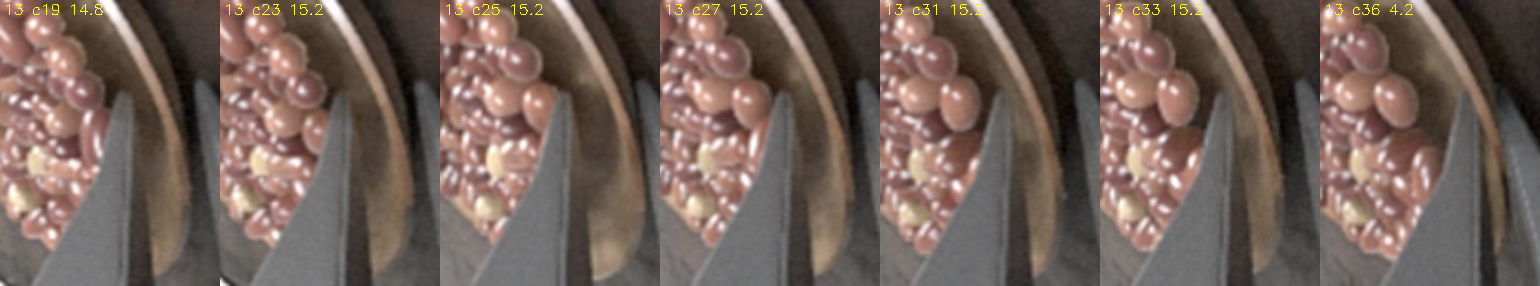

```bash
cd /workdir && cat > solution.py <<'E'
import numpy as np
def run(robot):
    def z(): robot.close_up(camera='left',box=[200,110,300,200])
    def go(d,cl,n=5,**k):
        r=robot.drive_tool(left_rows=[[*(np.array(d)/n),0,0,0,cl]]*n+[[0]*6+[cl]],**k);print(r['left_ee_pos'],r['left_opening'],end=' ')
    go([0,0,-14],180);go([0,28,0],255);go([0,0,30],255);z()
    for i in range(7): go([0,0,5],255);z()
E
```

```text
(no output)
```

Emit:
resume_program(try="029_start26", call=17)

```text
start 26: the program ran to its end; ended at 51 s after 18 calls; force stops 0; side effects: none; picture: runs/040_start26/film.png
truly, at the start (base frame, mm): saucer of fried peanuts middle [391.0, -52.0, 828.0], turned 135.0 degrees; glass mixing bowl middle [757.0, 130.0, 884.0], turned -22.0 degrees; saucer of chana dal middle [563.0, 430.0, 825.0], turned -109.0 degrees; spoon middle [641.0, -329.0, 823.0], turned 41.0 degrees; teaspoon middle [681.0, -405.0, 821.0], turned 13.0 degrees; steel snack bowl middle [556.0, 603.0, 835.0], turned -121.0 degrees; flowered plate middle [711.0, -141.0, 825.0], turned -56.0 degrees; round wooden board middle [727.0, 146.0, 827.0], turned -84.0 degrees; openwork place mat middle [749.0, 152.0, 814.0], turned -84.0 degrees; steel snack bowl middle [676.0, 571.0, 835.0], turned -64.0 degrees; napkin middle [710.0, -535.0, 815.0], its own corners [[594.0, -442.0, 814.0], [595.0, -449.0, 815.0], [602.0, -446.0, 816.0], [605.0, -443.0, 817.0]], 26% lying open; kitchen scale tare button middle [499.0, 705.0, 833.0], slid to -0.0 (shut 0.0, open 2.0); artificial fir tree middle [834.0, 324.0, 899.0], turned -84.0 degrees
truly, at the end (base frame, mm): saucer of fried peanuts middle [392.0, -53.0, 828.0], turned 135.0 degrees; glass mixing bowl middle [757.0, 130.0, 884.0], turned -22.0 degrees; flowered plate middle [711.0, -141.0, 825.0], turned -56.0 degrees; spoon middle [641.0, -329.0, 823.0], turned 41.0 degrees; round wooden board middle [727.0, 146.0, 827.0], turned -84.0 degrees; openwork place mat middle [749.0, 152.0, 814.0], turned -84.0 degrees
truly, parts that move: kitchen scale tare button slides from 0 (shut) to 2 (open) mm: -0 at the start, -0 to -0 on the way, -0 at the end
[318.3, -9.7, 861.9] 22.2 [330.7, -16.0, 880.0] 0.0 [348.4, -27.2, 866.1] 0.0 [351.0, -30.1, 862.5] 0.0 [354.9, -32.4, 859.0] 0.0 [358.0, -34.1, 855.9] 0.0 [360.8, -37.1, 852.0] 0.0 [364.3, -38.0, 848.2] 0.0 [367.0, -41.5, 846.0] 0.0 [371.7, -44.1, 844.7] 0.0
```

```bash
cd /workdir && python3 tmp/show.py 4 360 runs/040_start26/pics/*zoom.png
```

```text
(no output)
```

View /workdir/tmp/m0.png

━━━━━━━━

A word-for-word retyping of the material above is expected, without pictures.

```bash
cd /workdir && cat > solution.py <<'E'
import numpy as np
def run(robot):
    def z(): robot.close_up(camera='left',box=[200,110,300,200])
    def go(d,cl,n=5,**k):
        r=robot.drive_tool(left_rows=[[*(np.array(d)/n),0,0,0,cl]]*n+[[0]*6+[cl]],**k);print(r['left_ee_pos'],r['left_opening'],end=' ')
    go([0,0,-14],180);go([0,28,0],255);go([0,0,30],255);z()
    for i in range(7): go([0,0,5],255);z()
E
```

```text
(no output)
```

Emit:
resume_program(try="029_start26", call=17)

```text
start 26: the program ran to its end; ended at 51 s after 18 calls; force stops 0; side effects: none; picture: runs/040_start26/film.png
truly, at the start (base frame, mm): saucer of fried peanuts middle [391.0, -52.0, 828.0], turned 135.0 degrees; glass mixing bowl middle [757.0, 130.0, 884.0], turned -22.0 degrees; saucer of chana dal middle [563.0, 430.0, 825.0], turned -109.0 degrees; spoon middle [641.0, -329.0, 823.0], turned 41.0 degrees; teaspoon middle [681.0, -405.0, 821.0], turned 13.0 degrees; steel snack bowl middle [556.0, 603.0, 835.0], turned -121.0 degrees; flowered plate middle [711.0, -141.0, 825.0], turned -56.0 degrees; round wooden board middle [727.0, 146.0, 827.0], turned -84.0 degrees; openwork place mat middle [749.0, 152.0, 814.0], turned -84.0 degrees; steel snack bowl middle [676.0, 571.0, 835.0], turned -64.0 degrees; napkin middle [710.0, -535.0, 815.0], its own corners [[594.0, -442.0, 814.0], [595.0, -449.0, 815.0], [602.0, -446.0, 816.0], [605.0, -443.0, 817.0]], 26% lying open; kitchen scale tare button middle [499.0, 705.0, 833.0], slid to -0.0 (shut 0.0, open 2.0); artificial fir tree middle [834.0, 324.0, 899.0], turned -84.0 degrees
truly, at the end (base frame, mm): saucer of fried peanuts middle [392.0, -53.0, 828.0], turned 135.0 degrees; glass mixing bowl middle [757.0, 130.0, 884.0], turned -22.0 degrees; flowered plate middle [711.0, -141.0, 825.0], turned -56.0 degrees; spoon middle [641.0, -329.0, 823.0], turned 41.0 degrees; round wooden board middle [727.0, 146.0, 827.0], turned -84.0 degrees; openwork place mat middle [749.0, 152.0, 814.0], turned -84.0 degrees
truly, parts that move: kitchen scale tare button slides from 0 (shut) to 2 (open) mm: -0 at the start, -0 to -0 on the way, -0 at the end
[318.3, -9.7, 861.9] 22.2 [330.7, -16.0, 880.0] 0.0 [348.4, -27.2, 866.1] 0.0 [351.0, -30.1, 862.5] 0.0 [354.9, -32.4, 859.0] 0.0 [358.0, -34.1, 855.9] 0.0 [360.8, -37.1, 852.0] 0.0 [364.3, -38.0, 848.2] 0.0 [367.0, -41.5, 846.0] 0.0 [371.7, -44.1, 844.7] 0.0
```

```bash
cd /workdir && python3 tmp/show.py 4 360 runs/040_start26/pics/*zoom.png
```

```text
(no output)
```

View /workdir/tmp/m0.png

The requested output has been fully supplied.